10.2.08

Que mal nos fez a Alheira?


Já nos habituámos à imprensa sensacionalista. Por vezes até duvidamos da própria notícia.
Todos nós ficámos perplexos com o trabalho publicado no dia 8 de Março no jornal Público com a sequência de título e subtítulo: “Qualidade das alheiras é preocupante em termos de segurança alimentar” e “Bactéria responsável por abortos espontâneos encontrada em 60 por cento dos lotes industriais analisado por cientistas portuguesas”. A notícia assim apresentada leva-nos a pensar que estamos a assistir a terrorismo noticioso. É que para entender a totalidade da mensagem é necessário ler o artigo até ao fim. E, afinal, a bactéria encontrada é eliminada com a cozedura. Ora ninguém come alheiras cruas! Para quê o alarme dos títulos? É que mais grave, cinco dias depois, ainda um canal de TV emitia em notícia de rodapé os mesmos títulos.
Alguém que não gosta de alheiras? Ou uma distracção de escolha de títulos? Um jornal como o Público parece não precisar de utilizar estes meios sensacionalistas. Ou é para obrigar os leitores a lerem a totalidade da página?
A própria ASAE em declarações confirma “O estudo fundamenta-se em critérios da Irlanda e considera que as alheiras são produtos prontos a comer”. “A verdade é que as alheiras são submetidas a um tratamento térmico antes de serem consumidas cruas. E a temperatura faz toda a diferença.” Ainda bem que a ASAE nos tranquiliza.

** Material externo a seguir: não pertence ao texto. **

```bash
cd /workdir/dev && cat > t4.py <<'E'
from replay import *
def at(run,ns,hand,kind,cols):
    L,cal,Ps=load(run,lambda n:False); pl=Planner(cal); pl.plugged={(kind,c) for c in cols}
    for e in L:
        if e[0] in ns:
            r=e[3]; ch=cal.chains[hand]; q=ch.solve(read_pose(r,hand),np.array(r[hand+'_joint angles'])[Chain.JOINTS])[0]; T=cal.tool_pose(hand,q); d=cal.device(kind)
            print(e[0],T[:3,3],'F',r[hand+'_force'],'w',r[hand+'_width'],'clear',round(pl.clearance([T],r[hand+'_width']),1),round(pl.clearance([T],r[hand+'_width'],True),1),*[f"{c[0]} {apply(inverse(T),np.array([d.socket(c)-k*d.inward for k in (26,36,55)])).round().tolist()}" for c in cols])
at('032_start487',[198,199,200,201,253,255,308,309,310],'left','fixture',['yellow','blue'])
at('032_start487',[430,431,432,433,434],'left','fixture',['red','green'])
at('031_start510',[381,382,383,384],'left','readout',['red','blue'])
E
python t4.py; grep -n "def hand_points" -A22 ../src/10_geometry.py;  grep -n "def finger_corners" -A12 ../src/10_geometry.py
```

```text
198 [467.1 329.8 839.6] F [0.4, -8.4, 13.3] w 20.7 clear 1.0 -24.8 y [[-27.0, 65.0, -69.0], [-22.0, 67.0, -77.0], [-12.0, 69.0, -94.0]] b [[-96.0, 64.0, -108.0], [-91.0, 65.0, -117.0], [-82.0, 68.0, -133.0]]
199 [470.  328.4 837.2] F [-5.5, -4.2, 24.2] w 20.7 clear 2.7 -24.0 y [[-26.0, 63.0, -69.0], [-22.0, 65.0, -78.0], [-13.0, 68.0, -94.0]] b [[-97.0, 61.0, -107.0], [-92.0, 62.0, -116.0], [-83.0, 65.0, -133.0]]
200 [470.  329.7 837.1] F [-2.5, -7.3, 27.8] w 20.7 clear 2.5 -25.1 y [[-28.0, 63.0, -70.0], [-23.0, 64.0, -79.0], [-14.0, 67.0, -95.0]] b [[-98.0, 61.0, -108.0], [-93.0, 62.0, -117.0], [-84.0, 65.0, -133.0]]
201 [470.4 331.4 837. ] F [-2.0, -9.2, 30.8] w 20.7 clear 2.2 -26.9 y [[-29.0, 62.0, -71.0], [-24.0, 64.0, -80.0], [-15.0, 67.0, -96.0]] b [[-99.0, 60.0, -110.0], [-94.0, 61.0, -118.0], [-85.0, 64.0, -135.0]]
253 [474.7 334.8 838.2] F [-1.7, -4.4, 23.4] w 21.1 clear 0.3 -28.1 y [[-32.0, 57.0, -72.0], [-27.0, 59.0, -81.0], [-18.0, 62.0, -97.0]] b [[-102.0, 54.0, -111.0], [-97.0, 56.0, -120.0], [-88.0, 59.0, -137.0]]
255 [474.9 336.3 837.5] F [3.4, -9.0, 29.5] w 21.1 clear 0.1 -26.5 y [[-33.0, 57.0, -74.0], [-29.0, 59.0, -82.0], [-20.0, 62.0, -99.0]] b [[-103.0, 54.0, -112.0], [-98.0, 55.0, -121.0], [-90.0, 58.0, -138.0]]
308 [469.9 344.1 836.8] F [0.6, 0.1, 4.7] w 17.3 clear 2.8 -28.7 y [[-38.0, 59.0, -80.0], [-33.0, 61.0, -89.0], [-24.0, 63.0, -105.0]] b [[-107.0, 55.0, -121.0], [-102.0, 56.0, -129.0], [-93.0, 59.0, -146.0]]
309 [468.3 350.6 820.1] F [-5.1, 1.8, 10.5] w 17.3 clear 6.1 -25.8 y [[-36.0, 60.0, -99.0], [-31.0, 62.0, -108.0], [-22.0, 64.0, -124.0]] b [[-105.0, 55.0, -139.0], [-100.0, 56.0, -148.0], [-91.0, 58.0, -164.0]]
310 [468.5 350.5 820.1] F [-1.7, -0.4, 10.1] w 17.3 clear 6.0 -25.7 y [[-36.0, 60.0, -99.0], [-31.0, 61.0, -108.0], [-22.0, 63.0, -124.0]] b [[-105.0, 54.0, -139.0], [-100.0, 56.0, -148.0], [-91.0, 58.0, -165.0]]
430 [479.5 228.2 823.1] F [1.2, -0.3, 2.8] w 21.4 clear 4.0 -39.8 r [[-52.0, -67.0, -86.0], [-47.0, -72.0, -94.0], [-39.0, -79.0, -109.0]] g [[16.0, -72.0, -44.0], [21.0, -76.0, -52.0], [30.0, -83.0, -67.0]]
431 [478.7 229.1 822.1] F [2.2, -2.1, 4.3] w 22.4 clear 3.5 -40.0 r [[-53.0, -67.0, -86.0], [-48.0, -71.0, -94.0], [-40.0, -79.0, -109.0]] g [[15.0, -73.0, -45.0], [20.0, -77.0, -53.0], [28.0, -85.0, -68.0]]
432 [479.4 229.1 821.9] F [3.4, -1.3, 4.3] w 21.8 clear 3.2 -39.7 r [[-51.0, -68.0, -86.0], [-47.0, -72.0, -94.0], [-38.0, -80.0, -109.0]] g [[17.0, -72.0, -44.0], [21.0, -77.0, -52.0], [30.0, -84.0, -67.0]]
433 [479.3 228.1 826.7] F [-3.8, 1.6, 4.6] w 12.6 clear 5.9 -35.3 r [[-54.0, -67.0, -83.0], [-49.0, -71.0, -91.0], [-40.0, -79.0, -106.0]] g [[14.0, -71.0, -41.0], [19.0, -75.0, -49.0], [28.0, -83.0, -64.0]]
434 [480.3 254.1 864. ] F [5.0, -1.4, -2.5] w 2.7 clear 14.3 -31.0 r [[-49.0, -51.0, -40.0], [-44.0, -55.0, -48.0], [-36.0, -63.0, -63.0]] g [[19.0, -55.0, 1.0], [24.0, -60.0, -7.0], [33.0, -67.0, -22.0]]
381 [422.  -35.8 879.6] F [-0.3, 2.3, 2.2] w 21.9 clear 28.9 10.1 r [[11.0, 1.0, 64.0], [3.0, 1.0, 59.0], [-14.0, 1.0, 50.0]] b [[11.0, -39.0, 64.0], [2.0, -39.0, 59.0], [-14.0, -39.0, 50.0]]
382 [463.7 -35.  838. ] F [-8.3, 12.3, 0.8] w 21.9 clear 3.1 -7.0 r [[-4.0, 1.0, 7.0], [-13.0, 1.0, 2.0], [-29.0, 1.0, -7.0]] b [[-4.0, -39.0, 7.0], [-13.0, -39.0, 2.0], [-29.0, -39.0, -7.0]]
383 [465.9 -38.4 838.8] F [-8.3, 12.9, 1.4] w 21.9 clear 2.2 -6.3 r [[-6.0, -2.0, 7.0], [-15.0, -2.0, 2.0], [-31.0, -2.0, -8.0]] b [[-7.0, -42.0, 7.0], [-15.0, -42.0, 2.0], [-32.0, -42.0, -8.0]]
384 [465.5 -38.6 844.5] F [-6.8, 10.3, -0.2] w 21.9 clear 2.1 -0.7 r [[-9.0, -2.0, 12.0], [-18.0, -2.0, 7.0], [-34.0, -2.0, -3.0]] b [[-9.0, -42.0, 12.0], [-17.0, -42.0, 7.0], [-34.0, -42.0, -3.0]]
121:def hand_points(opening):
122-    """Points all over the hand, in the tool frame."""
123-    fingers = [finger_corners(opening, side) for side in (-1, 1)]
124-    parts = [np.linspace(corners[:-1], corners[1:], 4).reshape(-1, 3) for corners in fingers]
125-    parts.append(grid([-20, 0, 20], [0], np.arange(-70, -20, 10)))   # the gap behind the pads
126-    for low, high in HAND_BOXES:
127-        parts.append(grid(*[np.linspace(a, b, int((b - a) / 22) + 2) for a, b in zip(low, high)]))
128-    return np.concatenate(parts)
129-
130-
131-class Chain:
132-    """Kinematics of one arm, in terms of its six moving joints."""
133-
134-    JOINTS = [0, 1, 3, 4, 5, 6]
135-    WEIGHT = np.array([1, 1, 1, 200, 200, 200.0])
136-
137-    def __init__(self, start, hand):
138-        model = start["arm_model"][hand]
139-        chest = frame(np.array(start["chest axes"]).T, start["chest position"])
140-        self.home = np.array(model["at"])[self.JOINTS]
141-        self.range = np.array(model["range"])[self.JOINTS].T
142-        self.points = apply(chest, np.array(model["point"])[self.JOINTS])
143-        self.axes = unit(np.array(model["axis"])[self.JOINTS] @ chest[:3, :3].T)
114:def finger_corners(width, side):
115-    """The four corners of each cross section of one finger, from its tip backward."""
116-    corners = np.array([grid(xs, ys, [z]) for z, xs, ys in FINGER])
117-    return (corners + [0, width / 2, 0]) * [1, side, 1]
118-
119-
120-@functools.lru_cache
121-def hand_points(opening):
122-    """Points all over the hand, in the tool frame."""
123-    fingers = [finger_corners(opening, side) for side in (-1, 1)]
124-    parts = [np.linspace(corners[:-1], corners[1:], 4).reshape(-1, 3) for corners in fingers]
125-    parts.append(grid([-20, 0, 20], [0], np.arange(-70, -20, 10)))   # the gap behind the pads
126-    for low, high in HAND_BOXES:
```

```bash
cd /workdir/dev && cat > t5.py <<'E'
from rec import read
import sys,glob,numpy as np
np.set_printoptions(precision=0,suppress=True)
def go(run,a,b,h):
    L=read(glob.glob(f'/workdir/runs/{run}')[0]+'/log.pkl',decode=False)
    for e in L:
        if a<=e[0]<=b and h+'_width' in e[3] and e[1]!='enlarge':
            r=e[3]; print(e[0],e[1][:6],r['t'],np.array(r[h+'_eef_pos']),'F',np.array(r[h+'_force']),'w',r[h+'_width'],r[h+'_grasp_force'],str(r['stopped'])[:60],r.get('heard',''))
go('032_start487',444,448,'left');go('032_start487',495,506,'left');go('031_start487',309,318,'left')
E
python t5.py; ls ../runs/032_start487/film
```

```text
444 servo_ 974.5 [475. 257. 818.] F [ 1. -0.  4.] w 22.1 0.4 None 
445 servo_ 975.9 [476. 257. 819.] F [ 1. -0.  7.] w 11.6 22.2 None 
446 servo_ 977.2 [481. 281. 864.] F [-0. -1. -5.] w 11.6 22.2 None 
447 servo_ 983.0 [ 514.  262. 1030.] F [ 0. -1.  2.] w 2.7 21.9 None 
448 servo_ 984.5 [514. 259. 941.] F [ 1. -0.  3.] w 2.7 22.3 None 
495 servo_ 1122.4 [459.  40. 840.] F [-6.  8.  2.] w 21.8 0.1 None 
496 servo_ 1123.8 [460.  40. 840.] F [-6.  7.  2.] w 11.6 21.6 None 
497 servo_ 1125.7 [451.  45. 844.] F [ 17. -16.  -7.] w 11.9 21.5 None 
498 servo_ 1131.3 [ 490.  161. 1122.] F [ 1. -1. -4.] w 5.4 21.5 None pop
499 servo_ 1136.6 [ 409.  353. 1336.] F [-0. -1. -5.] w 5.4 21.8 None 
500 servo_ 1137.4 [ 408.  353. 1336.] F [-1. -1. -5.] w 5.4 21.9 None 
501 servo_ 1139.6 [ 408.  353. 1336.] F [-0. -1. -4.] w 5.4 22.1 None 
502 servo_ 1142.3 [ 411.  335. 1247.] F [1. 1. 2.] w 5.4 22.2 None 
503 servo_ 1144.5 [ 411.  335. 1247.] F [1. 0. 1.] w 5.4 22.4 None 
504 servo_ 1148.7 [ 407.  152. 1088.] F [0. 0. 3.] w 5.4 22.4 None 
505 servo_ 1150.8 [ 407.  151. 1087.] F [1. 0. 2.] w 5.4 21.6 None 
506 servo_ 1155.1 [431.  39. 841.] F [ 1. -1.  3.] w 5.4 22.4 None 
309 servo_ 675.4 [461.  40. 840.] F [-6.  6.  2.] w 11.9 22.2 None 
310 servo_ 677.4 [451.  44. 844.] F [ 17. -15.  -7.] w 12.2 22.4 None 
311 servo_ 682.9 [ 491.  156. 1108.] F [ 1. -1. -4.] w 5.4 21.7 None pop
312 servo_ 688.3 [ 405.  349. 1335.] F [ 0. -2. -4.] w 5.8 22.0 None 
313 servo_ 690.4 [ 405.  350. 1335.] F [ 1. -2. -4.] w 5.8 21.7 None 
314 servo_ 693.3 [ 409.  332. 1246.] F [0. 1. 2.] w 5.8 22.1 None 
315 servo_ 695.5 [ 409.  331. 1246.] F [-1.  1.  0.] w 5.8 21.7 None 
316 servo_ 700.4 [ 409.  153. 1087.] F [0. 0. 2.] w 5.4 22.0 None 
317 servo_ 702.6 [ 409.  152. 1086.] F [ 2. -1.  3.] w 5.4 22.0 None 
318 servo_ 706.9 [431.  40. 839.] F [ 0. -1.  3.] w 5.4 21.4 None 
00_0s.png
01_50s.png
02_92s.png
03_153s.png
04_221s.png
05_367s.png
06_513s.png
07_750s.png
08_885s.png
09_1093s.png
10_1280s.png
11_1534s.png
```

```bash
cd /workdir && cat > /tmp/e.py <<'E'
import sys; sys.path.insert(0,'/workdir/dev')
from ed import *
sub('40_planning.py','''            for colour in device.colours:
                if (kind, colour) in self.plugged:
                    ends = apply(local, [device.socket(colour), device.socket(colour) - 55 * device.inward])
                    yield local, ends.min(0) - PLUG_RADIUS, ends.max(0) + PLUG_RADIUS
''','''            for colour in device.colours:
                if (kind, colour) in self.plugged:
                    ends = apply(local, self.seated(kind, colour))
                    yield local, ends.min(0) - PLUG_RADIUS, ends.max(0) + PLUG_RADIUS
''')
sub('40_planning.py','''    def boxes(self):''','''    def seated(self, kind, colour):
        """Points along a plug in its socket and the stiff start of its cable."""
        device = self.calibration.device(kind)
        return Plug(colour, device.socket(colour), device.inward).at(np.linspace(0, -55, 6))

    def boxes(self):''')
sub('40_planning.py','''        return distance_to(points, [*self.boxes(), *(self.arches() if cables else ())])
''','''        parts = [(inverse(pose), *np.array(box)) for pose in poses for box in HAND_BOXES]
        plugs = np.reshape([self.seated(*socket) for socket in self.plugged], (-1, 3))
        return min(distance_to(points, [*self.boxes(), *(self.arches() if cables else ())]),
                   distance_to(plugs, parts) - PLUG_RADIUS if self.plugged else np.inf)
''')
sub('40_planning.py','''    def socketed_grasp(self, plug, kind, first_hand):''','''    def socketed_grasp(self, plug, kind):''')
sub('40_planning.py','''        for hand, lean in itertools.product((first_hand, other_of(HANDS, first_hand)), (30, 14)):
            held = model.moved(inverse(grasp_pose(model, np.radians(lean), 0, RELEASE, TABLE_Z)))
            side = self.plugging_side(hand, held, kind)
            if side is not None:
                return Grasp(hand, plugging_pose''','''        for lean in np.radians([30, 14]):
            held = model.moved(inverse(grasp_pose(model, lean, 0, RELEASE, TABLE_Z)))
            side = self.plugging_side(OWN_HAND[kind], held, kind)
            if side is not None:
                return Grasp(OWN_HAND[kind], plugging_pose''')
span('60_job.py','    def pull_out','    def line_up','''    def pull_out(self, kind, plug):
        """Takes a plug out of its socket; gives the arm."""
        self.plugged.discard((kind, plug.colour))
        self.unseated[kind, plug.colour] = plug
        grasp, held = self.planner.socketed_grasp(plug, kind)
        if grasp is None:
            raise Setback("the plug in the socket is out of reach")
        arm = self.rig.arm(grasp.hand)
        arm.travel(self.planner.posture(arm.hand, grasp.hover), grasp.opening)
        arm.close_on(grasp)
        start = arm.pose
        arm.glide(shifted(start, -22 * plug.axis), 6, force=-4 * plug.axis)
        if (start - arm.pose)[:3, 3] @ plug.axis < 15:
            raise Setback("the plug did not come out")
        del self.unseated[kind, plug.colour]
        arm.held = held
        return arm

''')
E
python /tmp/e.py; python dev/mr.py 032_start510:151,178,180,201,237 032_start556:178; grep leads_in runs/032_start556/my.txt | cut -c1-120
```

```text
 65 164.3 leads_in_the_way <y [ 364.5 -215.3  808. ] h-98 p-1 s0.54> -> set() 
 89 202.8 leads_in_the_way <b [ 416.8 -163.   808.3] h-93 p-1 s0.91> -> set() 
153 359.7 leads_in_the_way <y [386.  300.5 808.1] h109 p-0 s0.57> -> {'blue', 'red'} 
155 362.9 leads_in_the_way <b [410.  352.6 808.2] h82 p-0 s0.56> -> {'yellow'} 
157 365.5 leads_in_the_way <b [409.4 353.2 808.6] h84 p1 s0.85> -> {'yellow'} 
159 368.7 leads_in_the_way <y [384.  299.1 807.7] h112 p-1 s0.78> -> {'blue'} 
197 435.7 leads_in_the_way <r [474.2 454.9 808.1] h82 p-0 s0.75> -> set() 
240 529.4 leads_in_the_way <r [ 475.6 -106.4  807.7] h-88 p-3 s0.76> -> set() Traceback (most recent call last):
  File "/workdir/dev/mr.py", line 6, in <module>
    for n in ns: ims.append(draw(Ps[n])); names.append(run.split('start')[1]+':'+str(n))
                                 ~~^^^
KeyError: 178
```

Naturalmente assistimos depois à indignação dos produtores de alheiras, e de um modo geral, à dos Transmontanos. Alarmismos desnecessários e pouco educativos. A imprensa da Região reagiu e não só os produtores de Mirandela como os de Vinhais prestaram-se a dar declarações sobre a desinformação. Curioso é que não só a Região respondeu a esta ameaça como outros órgãos de comunicação de distribuição nacional, também não deixaram em claro este episódio. Apenas vou citar António Mega Ferreira que na sua Crónica da revista Visão de 15 de Março refere um telefonema durante o qual o seu interlocutor lhe perguntava: “Já viste, agora querem proibir as alheiras.” E explica a calma que tentou transmitir sobre a questão. Mas não deixou de ir a correr comprar alheiras antes que algum “defensor”, possivelmente atacado por excesso de zelo, viesse a retirá-las da circulação. Apraz-me registar que considera as alheiras transmontanas “indiscutivelmente, as melhores”. Como este exemplo quantos não terão acontecido? Pobres das alheiras que continuam a ser um bom petisco e um bom prato, para consolo de muita gente.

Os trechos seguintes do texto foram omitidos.